Espagne

Régression à l’oeuvre

L’école publique se rebelle contre l’austérité

Des classes surchargées, des centaines de milliers d’enfants privés d’aide pour leurs livres ou pour le déjeuner, des frais universitaires qui augmentent: la cure d’austérité en Espagne provoque la colère des familles et des étudiants déjà étranglés par la crise et le chômage.

« Sans éducation, il n’y a aucun avenir », proclamait mercredi une pancarte brandie par des manifestants à Madrid, répondant à l’appel du Syndicat des étudiants, qui ont organisé des défilés dans des dizaines de villes du pays dans le cadre d’une grève de trois jours.

Entre 70% et 85% des élèves du secondaire ont suivi ce mouvement qui « a vidé les lycées » et doit culminer jeudi soir par une grande manifestation de parents et professeurs, ont affirmé les organisateurs.

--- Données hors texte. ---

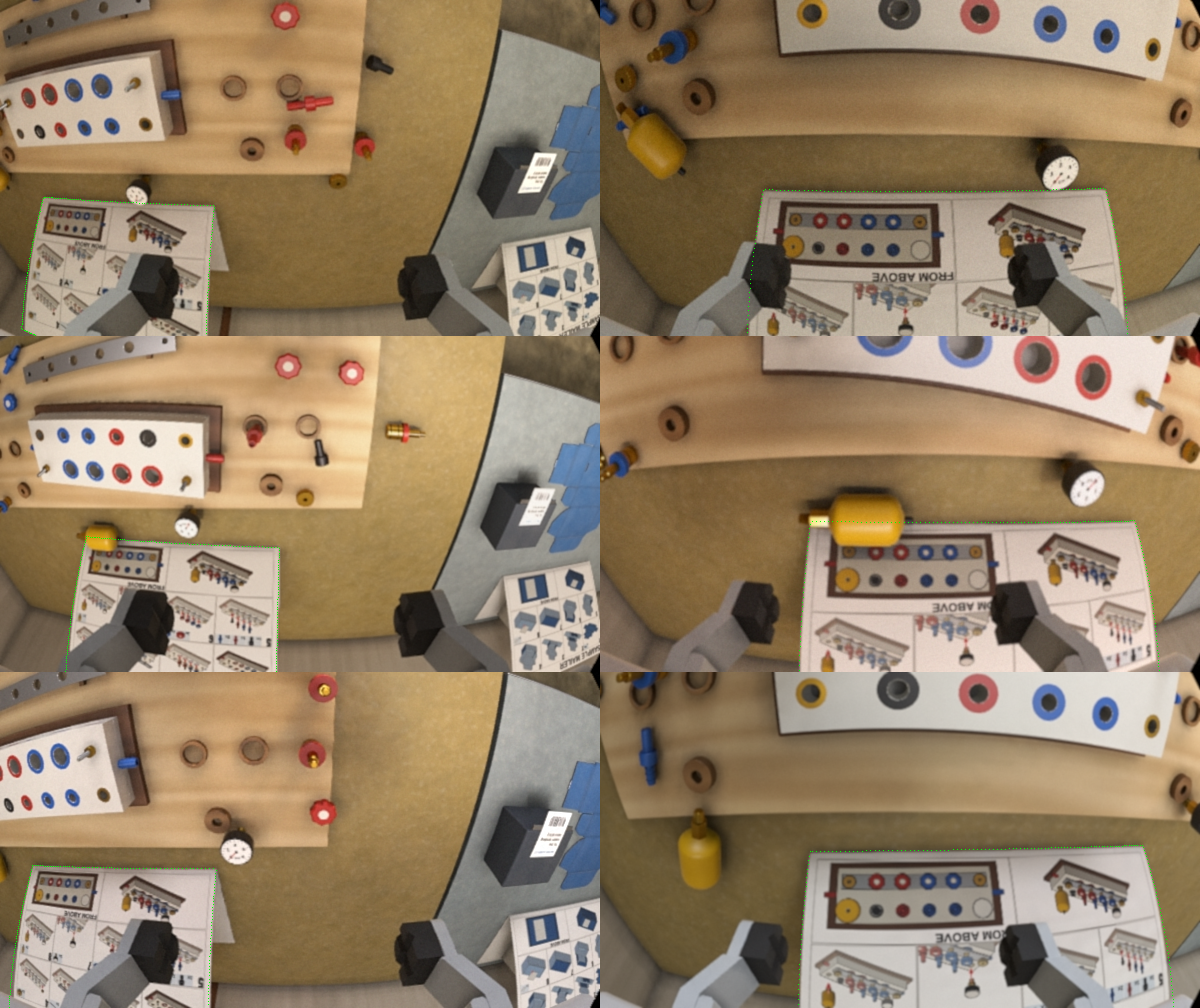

« Si nous avons tant lutté pour obtenir une éducation publique de qualité, ce n’est pas pour qu’ils la démantèlent », affirme Leonor Andres, une mère de famille de 50 ans.

Avec sa fille de 14 ans dans le secondaire et son fils de 20 ans en école d’ingénieur, elle est directement touchée.

« Cette année, l’université m’a coûté le double: l’an passé j’ai payé 1.200 euros, cette année 2.400″, témoigne-t-elle. « Et il y a en plus la hausse de la TVA, qui se ressent partout, dans la nourriture, dans le transport ».

Le gouvernement, engagé dans une lutte pour réduire le déficit du pays, a augmenté le 1er septembre la TVA générale de 18% à 21%, et certains produits, comme le matériel scolaire, sont passés d’un taux réduit de 4% au taux général.

Une mesure injuste qui pèse surtout sur les plus modestes, souligne Ana Medina, mère de deux adolescents de 13 et 15 ans, dénonçant le fossé grandissant entre riches et pauvres dans un pays où le chômage touche un quart de la population active et plus de la moitié des moins de 25 ans.

« Beaucoup de familles se sont vu supprimer les bourses, tant pour les livres que pour le déjeuner », ajoute-t-elle.

Selon le ministère de l’Education, 344.260 élèves vont bénéficier de ces aides pour cette année scolaire contre 923.895 l’an passé, soit plus de 500.000 enfants touchés.

Face à ces suppressions, de plus en plus de familles ont opté pour le « panier repas » de midi, ne pouvant plus s’offir la cantine, mais certaines régions comme Madrid ou la Catalogne ont proposé de faire payer les familles pour l’utilisation des locaux, dénoncent les associations de parents d’élèves.

D’autres régions, comme Valence, ont limité le service de transport scolaire aux élèves du primaire.

« Tout ça me paraît honteux », s’enflamme Ana Medina, dénonçant aussi la réduction du nombre d’enseignants dans les écoles publiques.

Un mois après le début des cours, « mes enfants n’ont pas de professeurs dans certaines matières », s’indigne-t-elle.

Les coupes dans l’Education ont atteint plus d’un milliard d’euros en 2012, en comparaison avec 2011, et durant l’année scolaire 2011-2012, il y a eu 3.000 professeurs en moins sur 494.000 enseignants, selon le ministère.

Résultat: les classes gonflent et il devient impossible de réaliser les travaux pratiques, comme les expériences en laboratoire, déplore Leonor Andres, convaincue que, contrairement à ce que dit le gouvernement, la qualité de l’enseignement s’en ressent.

Au-delà des effectifs, les étudiants fustigent aussi la hausse des droits d’inscription et le durcissement des critères d’obtention des bourses, obligeant certains à abandonner leurs études.

Laura Ruiz, une étudiante en journalisme, est de ceux-là: « Les droits sont montés en flèche, l’année dernière l’inscription coûtait 700 euros et cette année 1.300″.

Elle redoute la suppression de sa bourse cette année. « Si je ne l’ai pas, je ne peux pas continuer mes études », dit-elle, car sa mère et son frère sont au chômage et l’aide scolaire pour son petit frère a été réduite de moitié, de 600 à 300 euros.